Grant number: 21/07957-5
Support Opportunities:Scholarships in Brazil - Post-Doctoral
Effective date (Start): September 01, 2022
Effective date (End): August 31, 2025
Field of knowledge:Biological Sciences - Genetics - Human and Medical Genetics
Principal Investigator:Rui Manuel Vieira Reis
Grantee:Mirella Baroni Milan
Host Institution: Hospital do Câncer de Barretos. Fundação Pio XII (FP). Barretos , SP, Brazil


Glioblastoma (GBM) is the most common primary intracranial malignant tumor in adults. GBM is extremely invasive and aggressive, accounting for the majority of the 200,000 central nervous system (CNS) tumor-related deaths worldwide each year. GBM in children is relatively rare, with distinct molecular characteristics and response to treatment, when compared to adults. The current standard therapy for GBM patients is maximal surgical resection followed by radiotherapy and chemotherapy with temozolomide (TMZ). However, even with this treatment, overall survival is about 10-16 months, with less than 10% of patients surviving for 5 years or more from the time of diagnosis. Pediatric GBM also has high morbidity and mortality, with a 5-year survival of less than 20%. The ineffectiveness of the GBM treatment is due to several factors, such as a highly invasive and diffuse growth pattern, extremely heterogeneous which prevents the effective action of targeted therapies, and the presence of tumor stem cells, chemo and radioresistant cells, which they end up causing a recurrence of the tumor in many cases. There is, therefore, a critical need for more effective treatment strategies to improve the prognosis of patients facing this devastating diagnosis. An interesting approach is the use of natural substances and their derivatives, as they are relatively less toxic and have fewer side effects. Recently, our group reported the cytotoxic potential of Euphol from Euphorbia tirucalli in a panel with 70 cell lines of different tumor types. The compound Euphol showed evident antitumor action on glioma cell lines, reducing considerably the number of colonies, and promoting autophagy of these cells through the inhibition of the PKC molecular pathway.
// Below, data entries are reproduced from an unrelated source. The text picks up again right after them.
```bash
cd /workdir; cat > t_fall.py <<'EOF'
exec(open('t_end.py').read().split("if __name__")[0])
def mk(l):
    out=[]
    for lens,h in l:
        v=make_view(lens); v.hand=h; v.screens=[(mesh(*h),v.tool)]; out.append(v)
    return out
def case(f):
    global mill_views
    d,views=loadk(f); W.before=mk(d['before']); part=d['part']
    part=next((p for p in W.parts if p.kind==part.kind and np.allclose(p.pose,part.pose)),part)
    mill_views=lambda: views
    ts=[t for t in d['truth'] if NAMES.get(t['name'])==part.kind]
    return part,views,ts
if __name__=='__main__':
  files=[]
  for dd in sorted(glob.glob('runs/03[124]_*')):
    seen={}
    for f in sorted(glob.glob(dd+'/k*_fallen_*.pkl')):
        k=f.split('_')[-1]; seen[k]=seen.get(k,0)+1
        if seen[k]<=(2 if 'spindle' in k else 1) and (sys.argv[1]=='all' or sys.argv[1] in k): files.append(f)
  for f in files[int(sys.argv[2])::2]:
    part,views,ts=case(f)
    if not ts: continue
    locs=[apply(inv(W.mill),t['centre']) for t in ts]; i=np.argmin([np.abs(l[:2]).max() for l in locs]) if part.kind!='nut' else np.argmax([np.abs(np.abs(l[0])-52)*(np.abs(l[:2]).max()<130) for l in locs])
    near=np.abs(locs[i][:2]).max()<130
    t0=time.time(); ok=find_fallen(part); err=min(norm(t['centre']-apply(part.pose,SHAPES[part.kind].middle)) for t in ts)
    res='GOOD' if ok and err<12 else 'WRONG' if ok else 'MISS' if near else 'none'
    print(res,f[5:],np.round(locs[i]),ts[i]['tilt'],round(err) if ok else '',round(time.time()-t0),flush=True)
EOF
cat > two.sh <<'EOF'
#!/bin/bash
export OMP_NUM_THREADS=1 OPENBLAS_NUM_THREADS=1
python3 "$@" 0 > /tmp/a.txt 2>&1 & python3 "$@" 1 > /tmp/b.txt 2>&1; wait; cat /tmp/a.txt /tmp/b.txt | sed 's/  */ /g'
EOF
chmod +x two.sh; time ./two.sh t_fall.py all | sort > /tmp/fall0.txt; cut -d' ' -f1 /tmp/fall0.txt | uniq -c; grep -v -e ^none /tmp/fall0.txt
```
Therefore, due to these important in vitro results of Euphol in GBM, this project aims to evaluate the effect of this compound in the treatment of adult and pediatric GBM through a pre-clinical in vivo assay, a model called patient-derived orthotopic xenograft (PDOX). The development of PDOX models is extremely relevant as it has been shown to retain the biological, histopathological, molecular, and genetic characteristics of its original tumors, making it an excellent model to test new therapeutic approaches. (AU)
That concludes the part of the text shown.